All the vectors obtained from the Biodesign Institute from Arizona State University (https://dnasu.org/DNASU/Home.do) were transformed into BL21-CodonPlus (DE3)-RIPL (Agilent), Rosetta 2(DE3) pLysS (EMD Millipore), and OverExpress C41(DE3) (Sigma) E. coli expression strains, and various conditions for protein expression were tested. Bacteria were lysed using a French press apparatus. Lysates were cleared by centrifugation for 20 min at 4 °C at 16 000g, and the soluble fractions were loaded and run on SDS-PAGE gels. Whereas candidate proteins can be visualized as overexpressed, no combination of strain, plasmid, and conditions was identified giving satisfactory soluble expression. It was decided to reclone the genes encoding the diverse DUF208 obtained (listed in the above section Complementation Vectors) in pET28b in fusion with a C-terminal hexahistidine tag. Primers used for amplifications are listed in Table S1. All plasmids were sequence validated, transformed into E. coli expression strains, and screened for protein expression and solubility.

DUF208 from S. pyogenes, T. maritima, S. epidermidis, and S. aureus cloned into pET28b were identified as partly soluble when grown at 37 °C until optical density reached 0.4–0.5 and then cooled down to 18 °C, induced with 250 μM IPTG at optical density 0.7–0.8 for overnight induction. The overnight culture (1 L) was spun down and resuspended in 35 mL of lysis buffer (20 mM Tris at pH 7.5, 500 mM NaCl, 1 mM βME) and lysed with a microfluidizer at 14 000 psi through a nitrogen-pressure microfluidizer cell (M-110L Pneumatic). The lysate was cleared by centrifugation with 14 000 rpm at 4 °C for 30 min. The supernatant was incubated with 0.3 mL of Ni-NTA resin for 45 min at 4 °C. The resin was washed with 15 mL of 20 mM Tris at pH 7.5 and 500 mM NaCl and then twice with 15 mL of 20 mM Tris at pH 7.5, 500 mM NaCl, and 25 mM imidazole. The protein was eluted from the resin by three 5 mL elution buffer washes consisting of 20 mM Tris at pH 7.5, 500 mM NaCl, and 250 mM imidazole. The elution fractions were pooled and dialyzed against 1 L of 20 mM Tris at pH 7.5 and 100 mM NaCl. Further purification was performed with a HiTrap-Q (GE Biosciences) ion exchange column and HiLoad 16/60 SuperDex 200 (GE Bioscience) gel filtration column. For ion exchange, the gradient was 0–80% buffer B over 30 min, at a flow rate of 2 mL per minute (buffer A: 50 mM Tris-HCl at pH 7.5, 1 mM βME; buffer B: 1 M NaCl, 20 mM Tris-HCl at pH 7.5, 1 mM βME). The buffer used for gel filtration was 20 mM Tris-HCl, 100 mM NaCl at pH 7.5, and 1 mM βME.

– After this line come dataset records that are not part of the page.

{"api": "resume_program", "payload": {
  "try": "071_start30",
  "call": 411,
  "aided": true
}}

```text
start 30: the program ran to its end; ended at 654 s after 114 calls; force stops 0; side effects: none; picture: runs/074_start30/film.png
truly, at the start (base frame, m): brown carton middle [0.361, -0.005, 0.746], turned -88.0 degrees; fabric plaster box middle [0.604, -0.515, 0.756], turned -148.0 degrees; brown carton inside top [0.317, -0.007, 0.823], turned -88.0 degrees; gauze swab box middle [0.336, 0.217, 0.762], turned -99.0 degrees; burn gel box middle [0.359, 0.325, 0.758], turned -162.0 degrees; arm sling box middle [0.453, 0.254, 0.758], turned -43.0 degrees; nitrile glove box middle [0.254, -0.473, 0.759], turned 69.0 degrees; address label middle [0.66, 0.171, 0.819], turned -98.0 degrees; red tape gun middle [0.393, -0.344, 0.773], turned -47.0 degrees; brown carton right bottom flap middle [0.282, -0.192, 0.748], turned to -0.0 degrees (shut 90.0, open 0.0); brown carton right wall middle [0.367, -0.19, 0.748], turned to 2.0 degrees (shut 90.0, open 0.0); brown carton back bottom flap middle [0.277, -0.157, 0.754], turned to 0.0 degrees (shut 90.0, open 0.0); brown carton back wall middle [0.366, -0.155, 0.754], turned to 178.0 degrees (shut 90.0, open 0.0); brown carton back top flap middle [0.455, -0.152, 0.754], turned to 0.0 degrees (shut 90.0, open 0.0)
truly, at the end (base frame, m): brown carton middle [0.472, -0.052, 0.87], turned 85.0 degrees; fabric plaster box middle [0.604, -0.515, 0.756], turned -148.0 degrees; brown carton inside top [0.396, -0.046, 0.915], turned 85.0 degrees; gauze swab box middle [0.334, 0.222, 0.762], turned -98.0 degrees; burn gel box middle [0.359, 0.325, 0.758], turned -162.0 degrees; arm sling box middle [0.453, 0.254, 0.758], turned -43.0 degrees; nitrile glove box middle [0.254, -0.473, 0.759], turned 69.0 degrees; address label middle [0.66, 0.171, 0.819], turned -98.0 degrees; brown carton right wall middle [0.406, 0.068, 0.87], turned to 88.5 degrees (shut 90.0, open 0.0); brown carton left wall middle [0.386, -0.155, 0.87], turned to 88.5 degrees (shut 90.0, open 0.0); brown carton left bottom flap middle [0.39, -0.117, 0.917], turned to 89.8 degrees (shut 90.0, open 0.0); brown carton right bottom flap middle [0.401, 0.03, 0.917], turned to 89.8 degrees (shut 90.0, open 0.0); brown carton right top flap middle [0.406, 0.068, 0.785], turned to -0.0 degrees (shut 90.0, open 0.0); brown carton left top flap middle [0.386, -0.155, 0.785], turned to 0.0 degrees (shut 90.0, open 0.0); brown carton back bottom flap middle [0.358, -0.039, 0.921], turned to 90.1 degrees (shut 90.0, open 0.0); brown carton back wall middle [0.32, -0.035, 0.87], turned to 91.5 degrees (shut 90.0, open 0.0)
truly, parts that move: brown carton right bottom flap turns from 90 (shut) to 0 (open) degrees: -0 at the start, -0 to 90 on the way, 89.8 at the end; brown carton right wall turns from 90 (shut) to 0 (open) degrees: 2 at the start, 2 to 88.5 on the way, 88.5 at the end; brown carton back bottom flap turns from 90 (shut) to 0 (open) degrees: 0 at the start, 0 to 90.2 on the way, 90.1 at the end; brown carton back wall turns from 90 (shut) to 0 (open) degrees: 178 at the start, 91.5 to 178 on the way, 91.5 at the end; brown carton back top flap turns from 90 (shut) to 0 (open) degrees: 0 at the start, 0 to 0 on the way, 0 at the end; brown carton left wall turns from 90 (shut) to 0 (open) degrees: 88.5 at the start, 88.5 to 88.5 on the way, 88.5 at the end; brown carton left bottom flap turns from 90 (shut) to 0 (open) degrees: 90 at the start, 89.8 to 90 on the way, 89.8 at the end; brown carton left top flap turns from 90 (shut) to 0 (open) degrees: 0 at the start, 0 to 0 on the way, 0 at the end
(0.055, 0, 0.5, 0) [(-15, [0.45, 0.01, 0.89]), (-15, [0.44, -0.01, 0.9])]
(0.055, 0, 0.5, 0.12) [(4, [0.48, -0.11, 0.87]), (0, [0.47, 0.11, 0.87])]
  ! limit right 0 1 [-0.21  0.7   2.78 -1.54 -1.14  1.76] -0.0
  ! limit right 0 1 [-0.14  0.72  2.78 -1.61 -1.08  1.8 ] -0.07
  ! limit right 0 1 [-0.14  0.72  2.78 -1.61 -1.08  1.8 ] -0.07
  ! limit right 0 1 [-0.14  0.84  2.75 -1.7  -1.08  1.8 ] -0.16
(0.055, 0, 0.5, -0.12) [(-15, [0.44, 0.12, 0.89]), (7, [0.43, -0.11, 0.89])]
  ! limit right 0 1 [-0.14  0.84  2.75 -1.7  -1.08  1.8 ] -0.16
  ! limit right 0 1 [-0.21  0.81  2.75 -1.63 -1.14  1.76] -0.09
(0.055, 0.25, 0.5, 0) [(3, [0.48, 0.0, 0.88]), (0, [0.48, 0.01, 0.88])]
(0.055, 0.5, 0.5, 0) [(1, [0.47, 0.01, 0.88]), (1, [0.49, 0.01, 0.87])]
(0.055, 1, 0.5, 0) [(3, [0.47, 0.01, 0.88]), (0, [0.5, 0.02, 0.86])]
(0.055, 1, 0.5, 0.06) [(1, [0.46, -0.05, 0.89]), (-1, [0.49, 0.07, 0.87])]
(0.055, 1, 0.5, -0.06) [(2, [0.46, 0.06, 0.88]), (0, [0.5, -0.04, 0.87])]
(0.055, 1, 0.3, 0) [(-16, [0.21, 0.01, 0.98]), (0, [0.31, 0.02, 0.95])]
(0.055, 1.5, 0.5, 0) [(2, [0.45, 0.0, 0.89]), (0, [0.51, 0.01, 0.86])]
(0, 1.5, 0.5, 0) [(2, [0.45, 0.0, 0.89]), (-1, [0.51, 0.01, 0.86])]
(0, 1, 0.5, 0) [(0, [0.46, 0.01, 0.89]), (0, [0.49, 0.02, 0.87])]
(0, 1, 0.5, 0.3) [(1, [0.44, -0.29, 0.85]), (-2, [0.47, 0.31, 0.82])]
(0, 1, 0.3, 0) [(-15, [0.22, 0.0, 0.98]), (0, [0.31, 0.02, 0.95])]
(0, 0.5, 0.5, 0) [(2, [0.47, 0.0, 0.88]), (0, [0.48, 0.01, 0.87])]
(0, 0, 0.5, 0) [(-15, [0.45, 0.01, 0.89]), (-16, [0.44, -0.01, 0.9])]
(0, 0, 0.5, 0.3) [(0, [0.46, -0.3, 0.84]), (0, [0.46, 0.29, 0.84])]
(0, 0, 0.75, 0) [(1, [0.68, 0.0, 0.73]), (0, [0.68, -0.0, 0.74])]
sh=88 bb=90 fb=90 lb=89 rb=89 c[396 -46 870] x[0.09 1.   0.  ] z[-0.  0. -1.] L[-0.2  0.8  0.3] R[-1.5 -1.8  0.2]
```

The presence of cobalamin associated with purified proteins was tested following the method previously described[16] with an Agilent 8453 UV–vis spectrophotometer.

Modeling of S. aureus DUF208

The protein sequence of S. aureus DUF208 (NP_647328) was used to generate de novo models using Robetta[36] and I-TASSER,[37] using default parameters.